Farther to the south, in Turkestan, where Muslims outnumbered Russians, who were mostly officials and colonists, nearly 17 to 1, a Turkestan Muslim Central Committee came into being in April 1917. It lacked all authority, however, and soon dissolved, along with the nine-man Turkestan Committee, made up of five Russians and four natives, which the Provisional Government had appointed to administer the area. Here, as in Kazakhstan, Russians (along with Russified Ukrainians) of all political persuasions joined hands against their common enemy—the native Muslim population.

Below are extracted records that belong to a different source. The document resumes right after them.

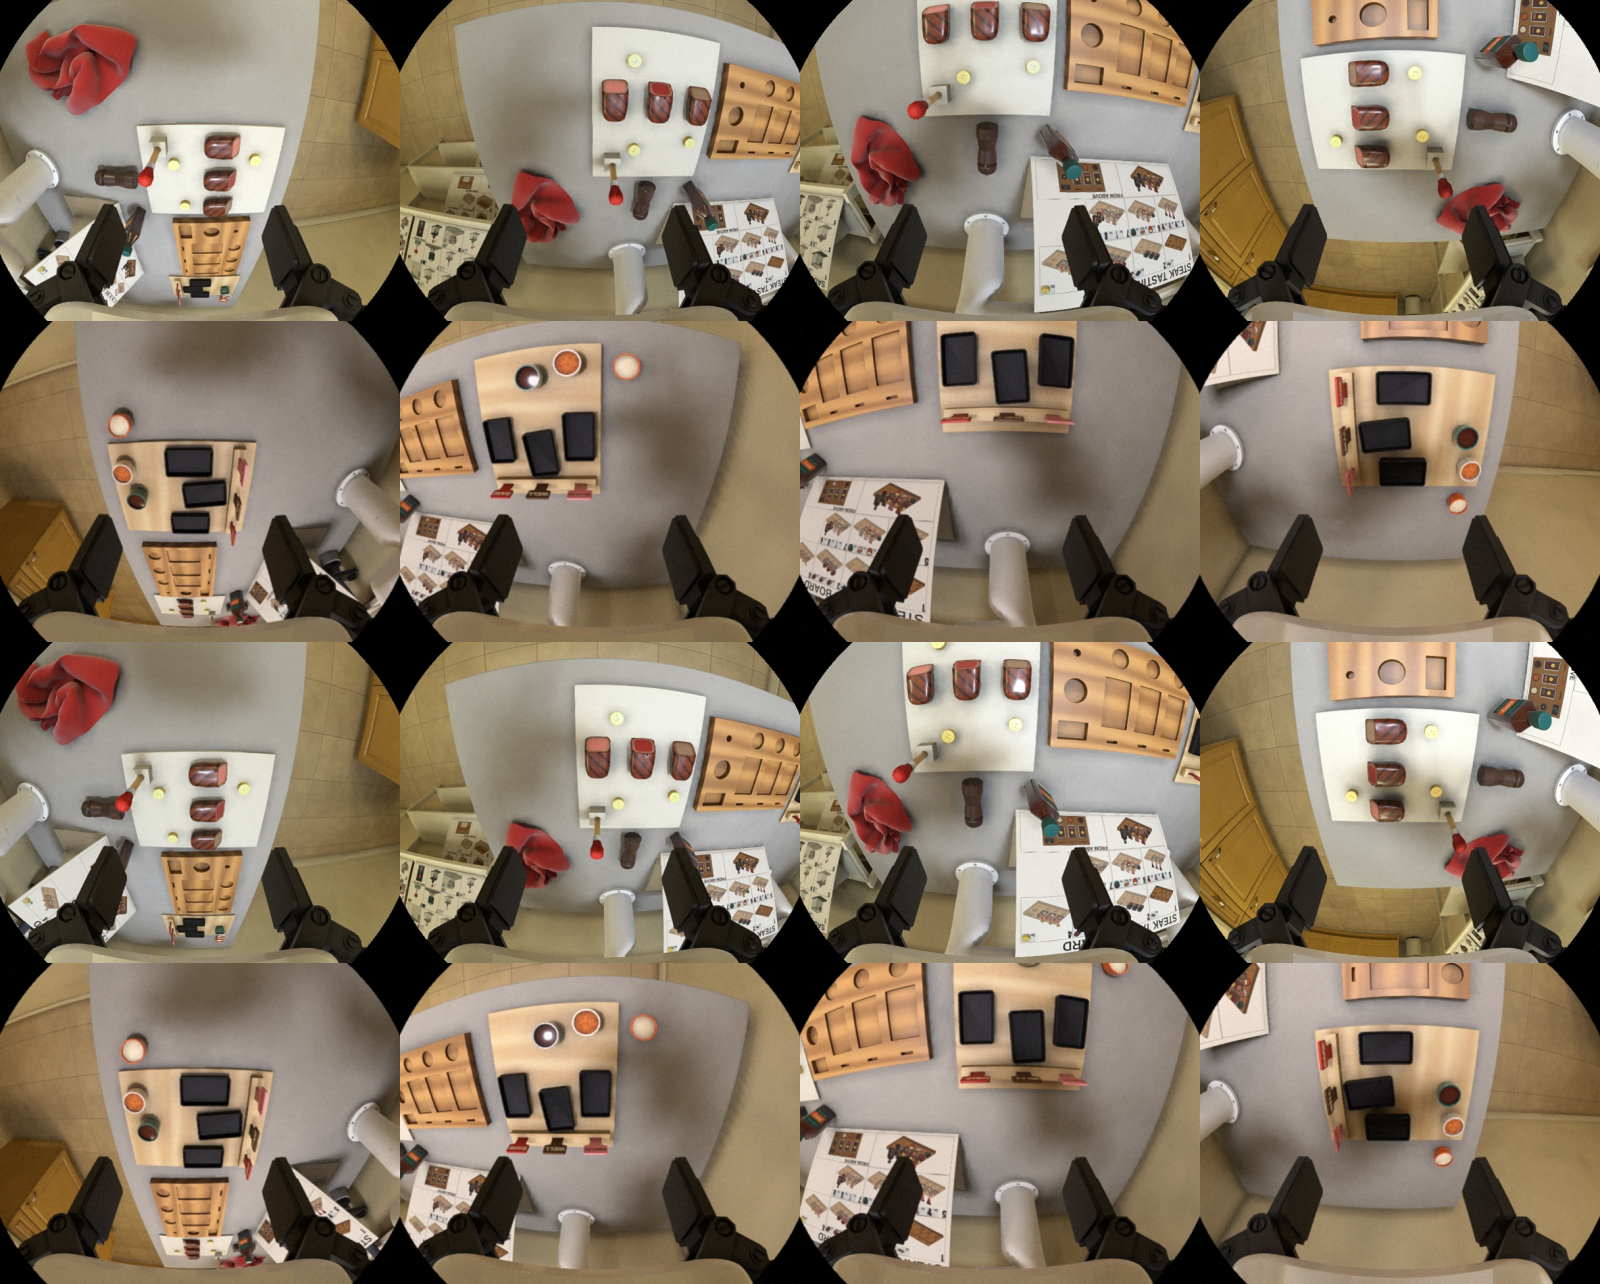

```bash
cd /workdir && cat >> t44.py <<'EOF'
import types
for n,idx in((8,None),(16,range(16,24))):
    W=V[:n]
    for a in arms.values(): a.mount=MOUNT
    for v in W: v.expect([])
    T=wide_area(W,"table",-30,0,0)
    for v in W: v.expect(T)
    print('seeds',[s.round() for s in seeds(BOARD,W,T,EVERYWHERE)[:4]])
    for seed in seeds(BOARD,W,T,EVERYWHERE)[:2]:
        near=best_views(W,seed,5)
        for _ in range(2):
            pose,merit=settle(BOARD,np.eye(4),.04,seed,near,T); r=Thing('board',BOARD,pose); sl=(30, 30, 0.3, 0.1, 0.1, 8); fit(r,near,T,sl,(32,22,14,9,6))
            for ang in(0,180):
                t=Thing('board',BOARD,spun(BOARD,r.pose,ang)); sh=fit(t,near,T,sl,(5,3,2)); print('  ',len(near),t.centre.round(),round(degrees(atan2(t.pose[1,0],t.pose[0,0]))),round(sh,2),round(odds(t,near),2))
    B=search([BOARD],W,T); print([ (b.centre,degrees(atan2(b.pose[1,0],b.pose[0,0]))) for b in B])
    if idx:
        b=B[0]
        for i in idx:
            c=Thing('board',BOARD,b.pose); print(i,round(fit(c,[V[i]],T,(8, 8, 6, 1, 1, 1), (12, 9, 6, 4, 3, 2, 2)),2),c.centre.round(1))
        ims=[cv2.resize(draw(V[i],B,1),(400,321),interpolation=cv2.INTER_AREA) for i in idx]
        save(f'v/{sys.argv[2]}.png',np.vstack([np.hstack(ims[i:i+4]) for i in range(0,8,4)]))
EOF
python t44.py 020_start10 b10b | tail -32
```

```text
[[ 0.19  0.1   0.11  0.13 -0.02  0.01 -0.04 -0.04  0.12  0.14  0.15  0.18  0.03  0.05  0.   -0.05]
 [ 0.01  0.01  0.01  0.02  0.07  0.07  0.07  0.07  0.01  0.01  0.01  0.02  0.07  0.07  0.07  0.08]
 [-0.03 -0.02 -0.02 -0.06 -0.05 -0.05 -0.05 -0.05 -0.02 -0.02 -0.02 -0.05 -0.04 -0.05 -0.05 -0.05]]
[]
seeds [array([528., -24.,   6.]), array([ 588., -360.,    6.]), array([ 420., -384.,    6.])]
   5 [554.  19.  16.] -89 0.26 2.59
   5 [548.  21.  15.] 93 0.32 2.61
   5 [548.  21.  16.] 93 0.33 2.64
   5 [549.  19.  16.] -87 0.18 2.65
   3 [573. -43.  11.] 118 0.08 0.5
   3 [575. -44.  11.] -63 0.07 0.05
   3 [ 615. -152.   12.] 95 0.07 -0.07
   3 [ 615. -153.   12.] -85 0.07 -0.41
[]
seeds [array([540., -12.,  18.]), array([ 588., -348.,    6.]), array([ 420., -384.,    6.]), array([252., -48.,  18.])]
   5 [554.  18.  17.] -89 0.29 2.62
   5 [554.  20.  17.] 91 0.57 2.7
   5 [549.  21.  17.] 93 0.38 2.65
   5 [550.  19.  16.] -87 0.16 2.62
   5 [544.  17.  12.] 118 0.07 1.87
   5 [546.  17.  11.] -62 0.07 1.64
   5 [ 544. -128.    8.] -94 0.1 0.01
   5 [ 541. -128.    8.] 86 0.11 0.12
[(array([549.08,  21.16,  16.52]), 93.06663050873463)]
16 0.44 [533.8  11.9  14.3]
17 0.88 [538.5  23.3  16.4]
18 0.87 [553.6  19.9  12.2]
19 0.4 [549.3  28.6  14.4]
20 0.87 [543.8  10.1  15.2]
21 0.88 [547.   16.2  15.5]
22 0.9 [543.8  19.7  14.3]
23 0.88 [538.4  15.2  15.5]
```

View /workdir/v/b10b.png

The Congress of Soviets, which in early November carried out the Bolshevik coup in Tashkent, the capital of Turkestan, passed an extraordinary resolution that barred Muslims from serving in the soviets. In 1918–19, Central Asia would be the scene of violent clashes in which social (“class”) conflicts expressed themselves mainly in national and even racial animosity.

In the Caucasus, the situation was complicated by an unusually intricate ethnic distribution, and aggravated by the intervention of the Germans and Ottoman Turks.

Politically, the Georgians were the most advanced nation in the area. Georgia was a stronghold of Social Democracy, especially Menshevism: in 1917, Georgian Marxists like Irakli Tsereteli and Nicholas Chkheidze played leading roles in the Petrograd Soviet. Georgia’s national aspirations were closely linked to Russian democratic movements: the striving for independence emerged here only after the Bolshevik coup in Russia had crushed the prospect of democracy.

The majority of the estimated 3 million or more Armenians resided in the Ottoman Empire, mainly in eastern Anatolia, across the Russian frontier: about one-third lived under Russian rule. During World War I, the Turks, charging the Armenians with pro-Russian sympathies, ordered them deported from eastern Anatolia: the deportations, in 1915, assumed the form of massacres, in the course of which hundreds of thousands perished. Their situation in 1917–18 was extremely precarious, given that they were surrounded by hostile Muslims and could no longer count on Russian help. Ideally, they would have liked to come under the protection of a friendly European power; barring that, they were not averse to a Russian protectorate, even if it meant Bolshevization.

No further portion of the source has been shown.